The structure of the nipping block 850 is illustrated in FIGS. 21 and 22. The nipping block 850 comprises a front block member 851, a cutter 861 and a rear block member 871. The block 850 can be vertically movable along guides 833A and 833B mounted at the lower surface of the gear 831 and suspends from a rod 859 of an actuator 858 mounted on the first stand 833. The "front" of the block means the front side along the feed direction of the wiring/nipping head 8 when wiring is performed. As shown in FIGS. 21 and 22, a slide guide 852 for the wire W at the front end of the bottom surface of the front block member 851. A nipping projection 853 which can be engaged with the recess of the connector CR is formed behind the slide guide 852. Similarly, a slide guide 872 for the wire W is arranged at the rear end of the bottom surface of the rear block member 871. A nipping projection 873 is formed in front of the slide guide 872.
The slide guides 852 and 872 serve as members for conduction check. When the slide guides 852 and 872 are in contact with the tool 13 for holding the connector CR, the guides 852 and 872 are kept at the identical potential. The tool 13 is electrically connected to the contact of the connector through the corresponding conduction check pin and is insulated from the ground potential. When the wire W is nipped in the connector CR, the wire W is held at the same potential as that of the conduction check pin. When the tool 13 is brought into contact with the slide guides, the tool 13 is held at the ground potential. In other words, when nipping is normally completed, the wire W is held in the ground potential. However, when a nipping failure occurs, the wire W is not set in the ground potential. In this manner, by checking the potential of the wire W, nipping failure can be checked, as described with reference to FIGS. 4 to 8.
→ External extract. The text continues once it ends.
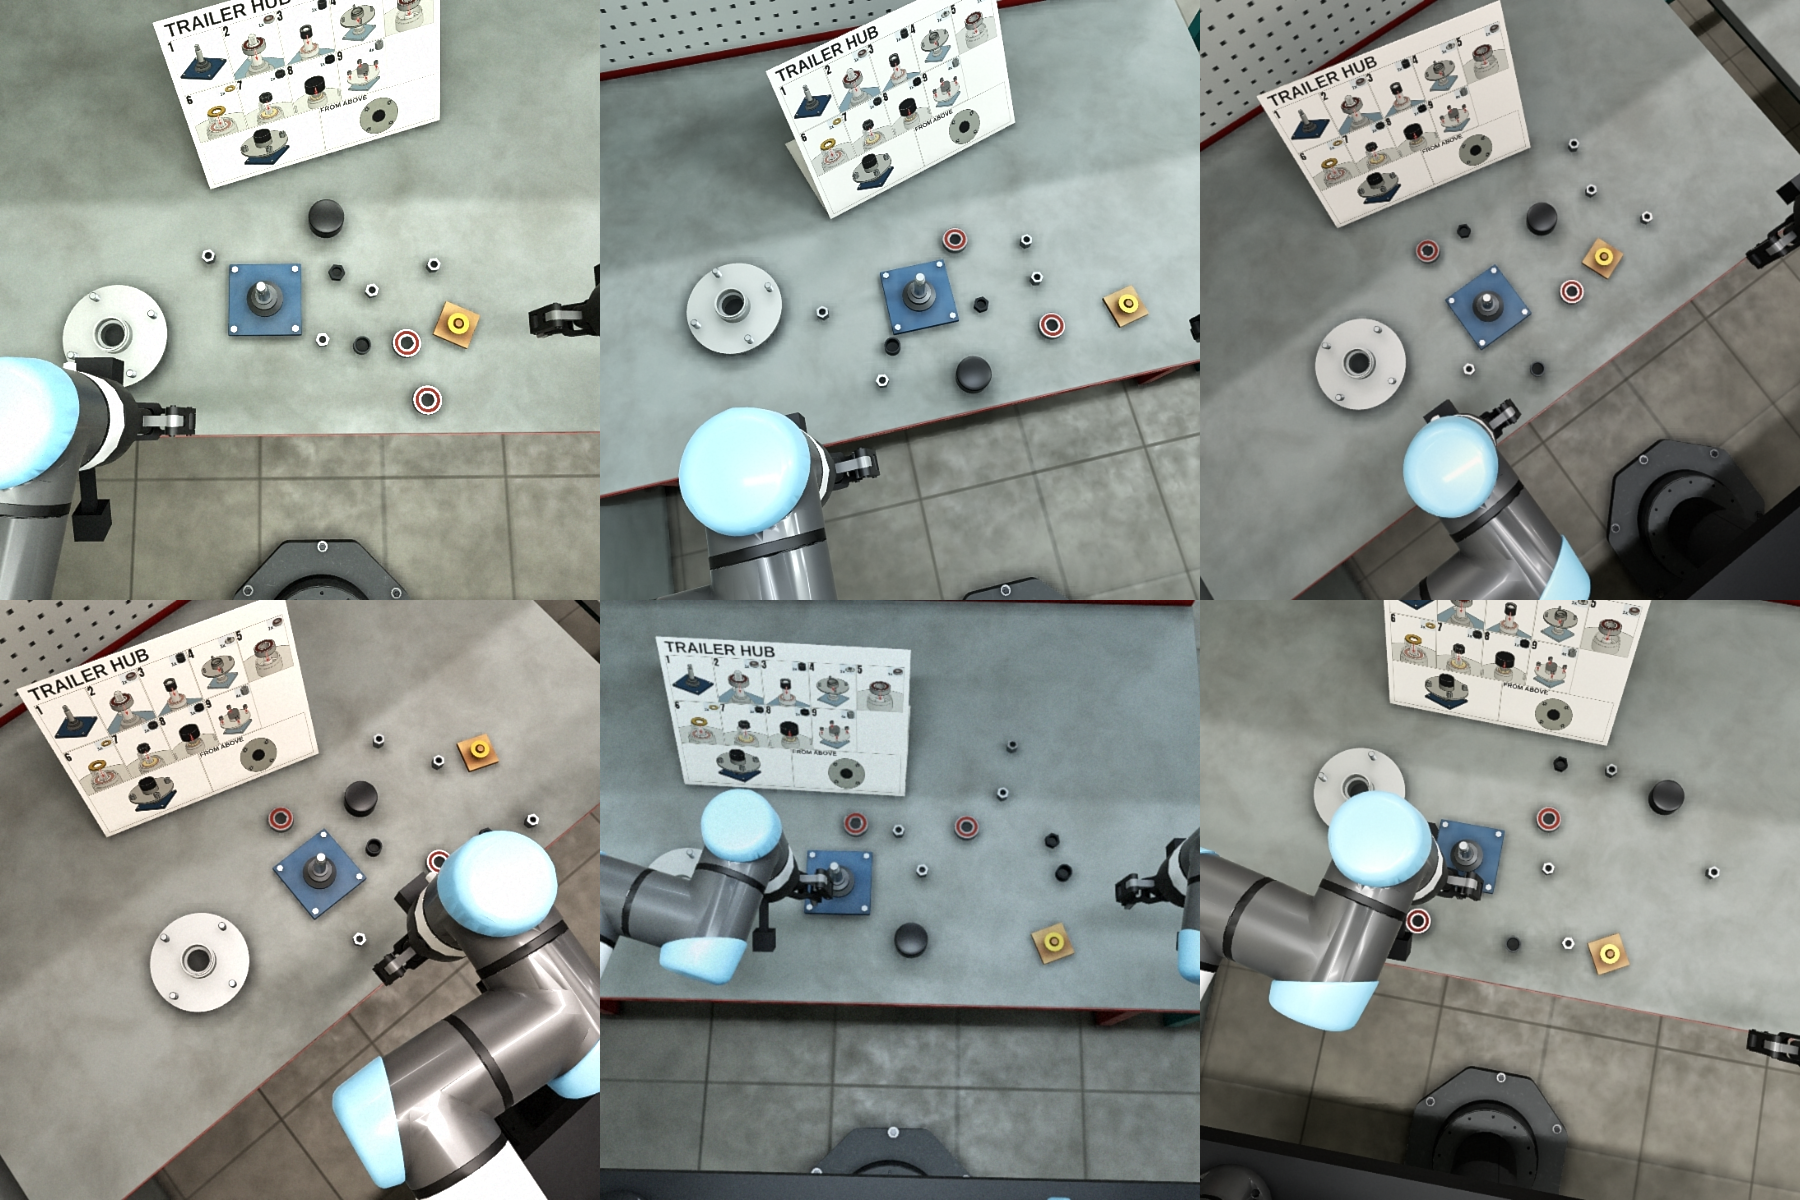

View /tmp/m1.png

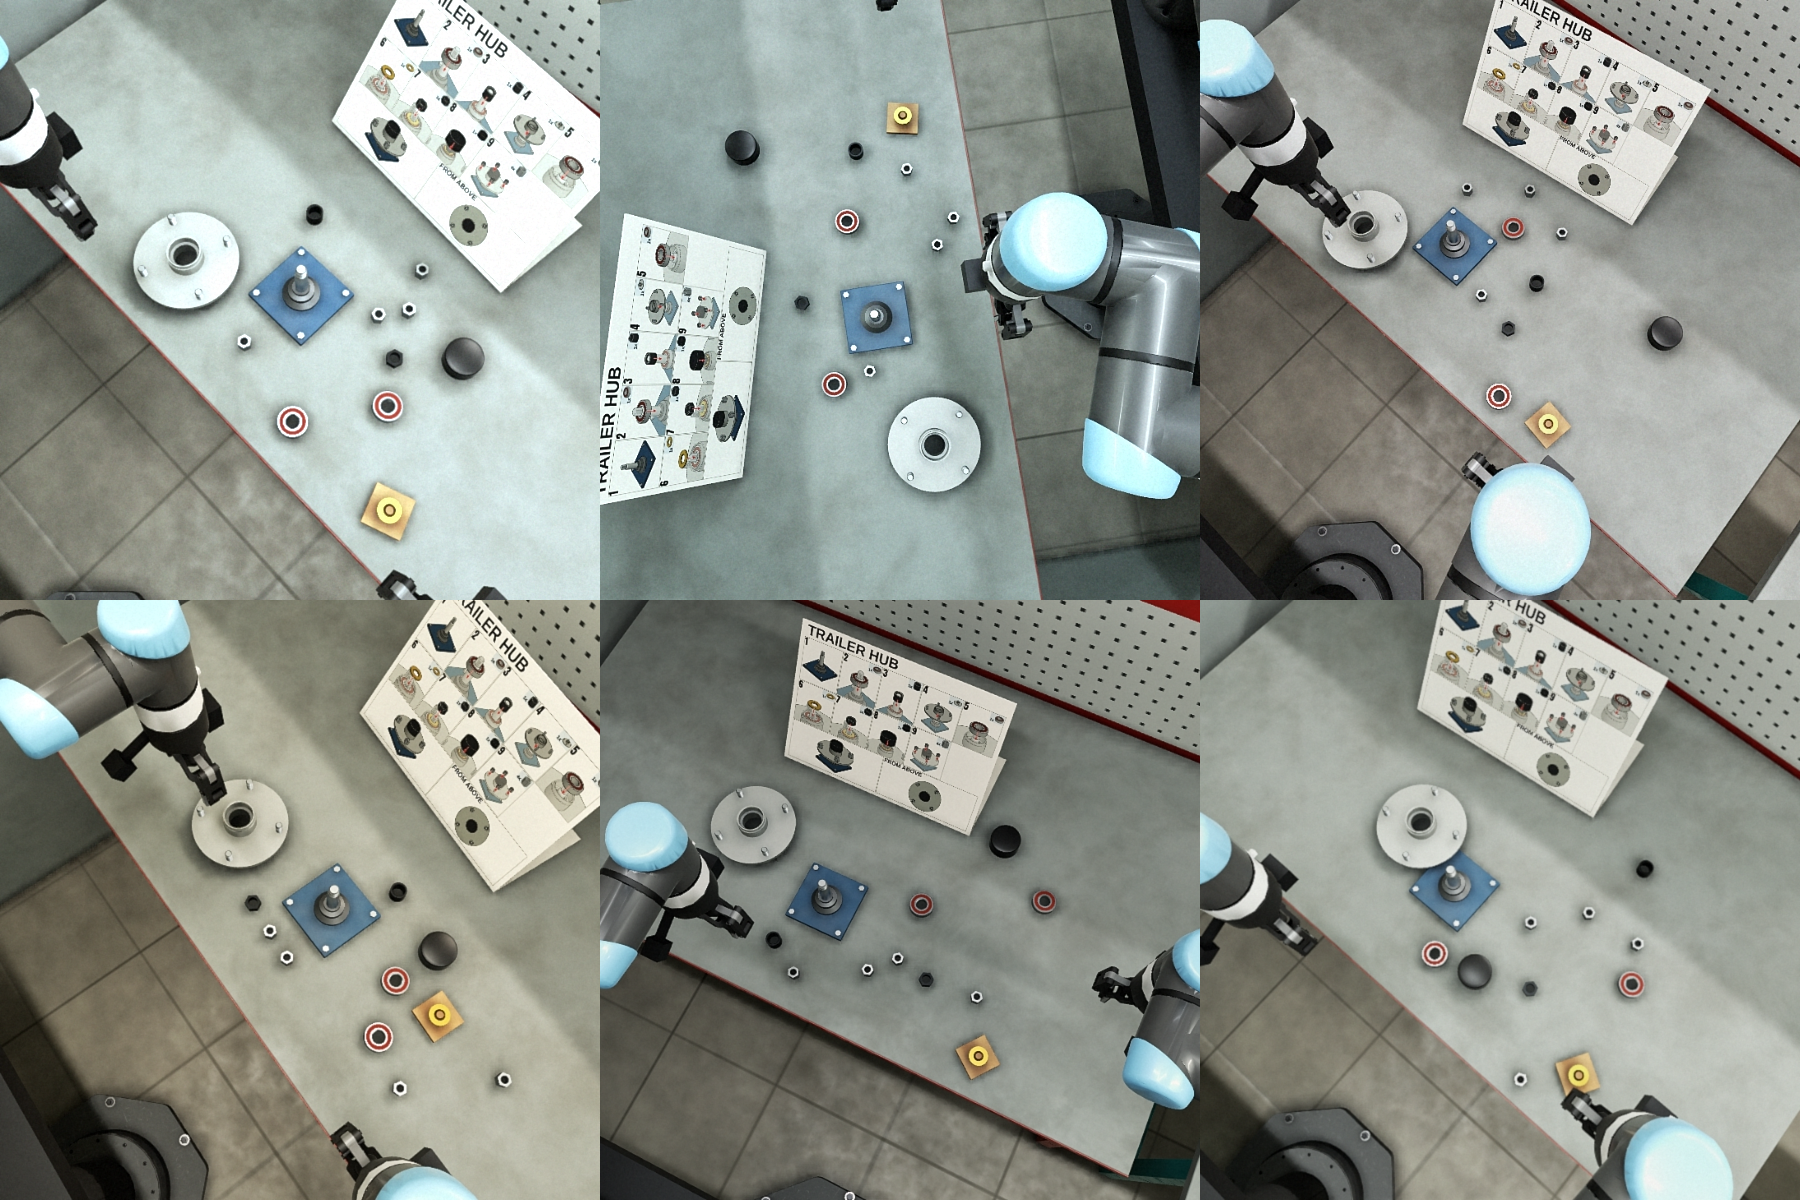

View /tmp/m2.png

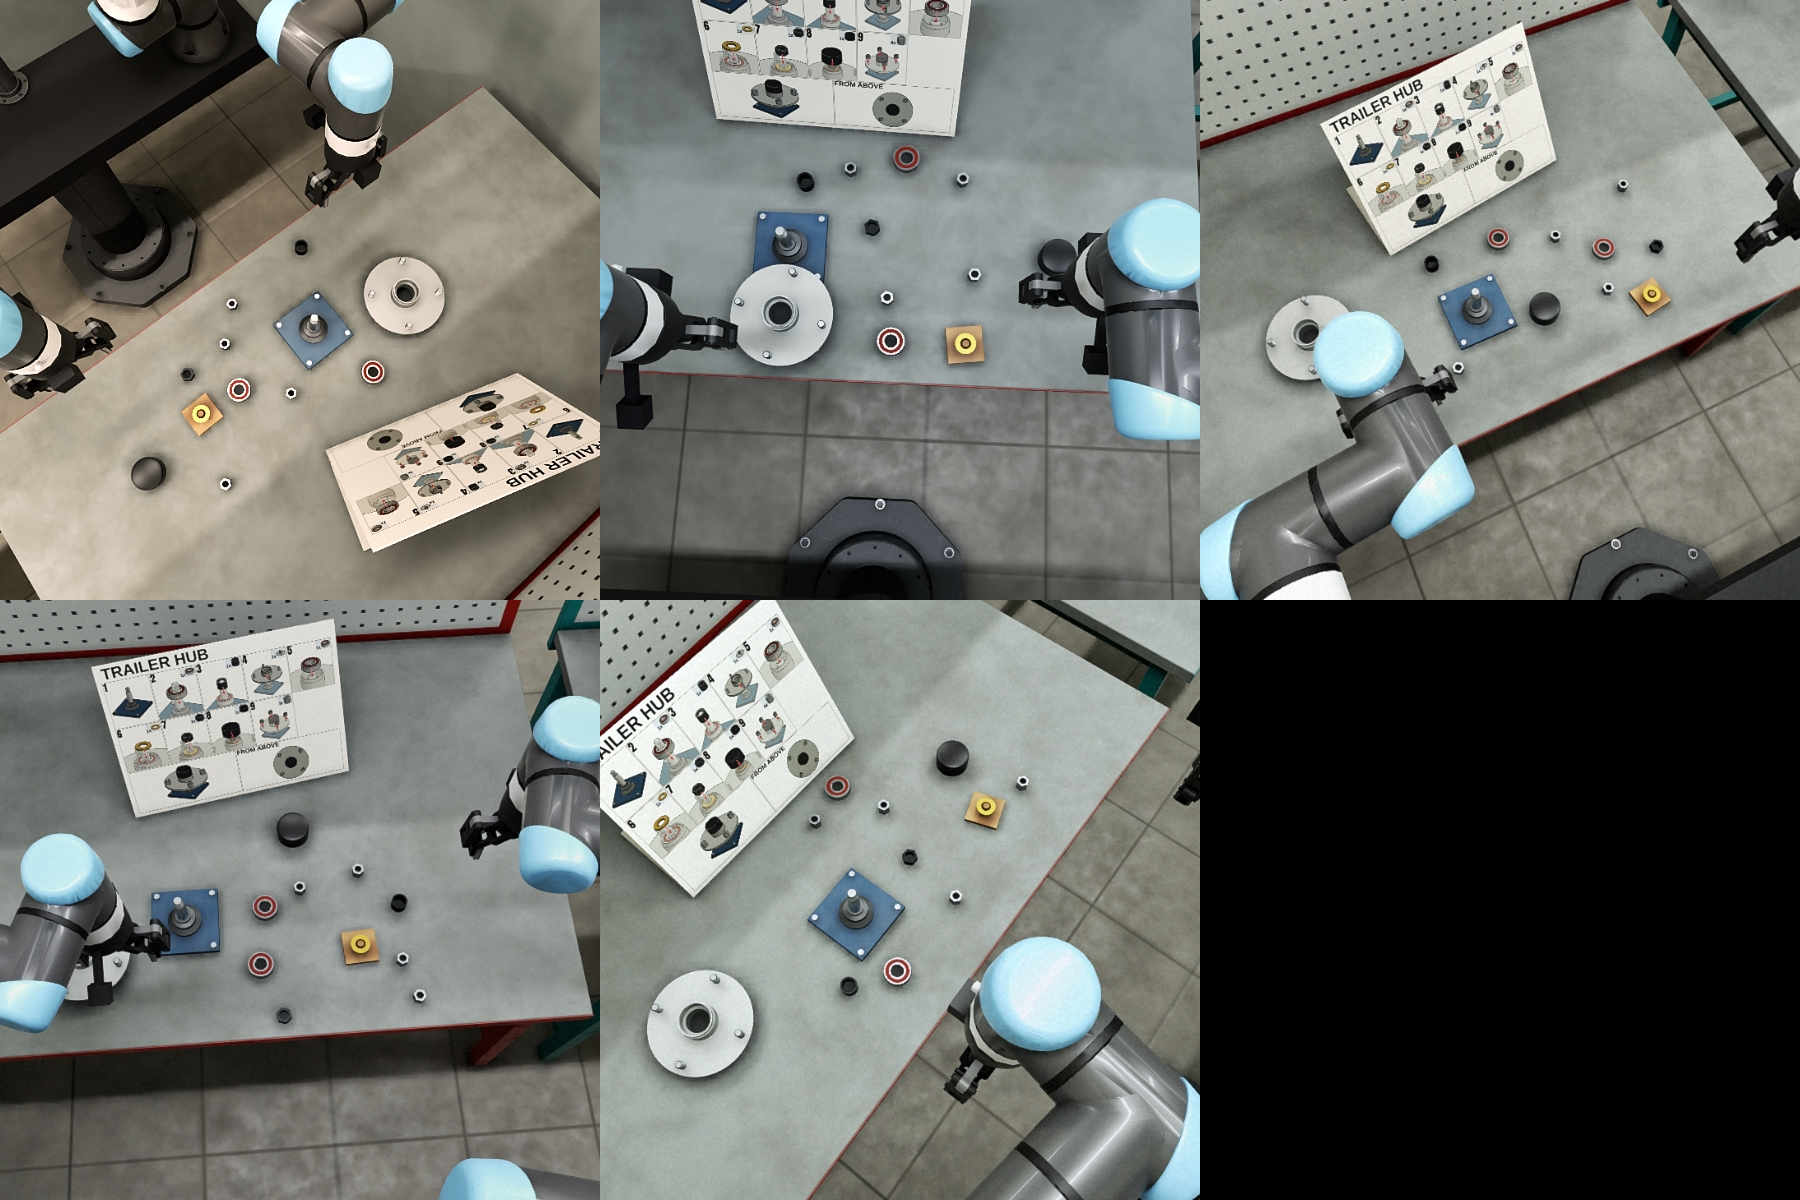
The cutter 861 comprises blades constituting a pair of scissors which are loosely engaged with a pin 854 extending from the rear surface of the front block member 851. The blades are opened by a tension spring 862 arranged therebetween when a taper spindle 857 is withdrawn. Each blade has a cutting portion 861a and a clamping portion 861b, as shown in FIG. 23A. When the wire is cut, the clamping portions 861b of the blades clamp the wire W, as shown in FIG. 23B.
The taper spindle 857 (FIG. 19) is loosely fitted in a cylinder case 855 fixed on the upper surface of the nipping block 850. The lower end of the spindle 857 is directed toward the meeting point of the blades of the cutter 861. A fluid connection port 856a and a port 856b are formed in the case 855. When a pressure fluid is supplied to the port 856a, the taper spindle 857 is inserted between the blades of the cutter 861, and the cutter 861 is closed against the biasing force of the tension spring 862. As shown in FIG. 23B, when the wire W is cut, the wire is clamped by the cutting and clamping portions 861a and 861b. When the pressure fluid supplied through the hand 10C is exhausted through the port 856a and the pressure fluid is supplied to the port 856b through the hand 10C, the taper spindle 857 is withdrawn and the cutter 861 is opened by the biasing force of the tension spring 862. As a result, the wire W is released.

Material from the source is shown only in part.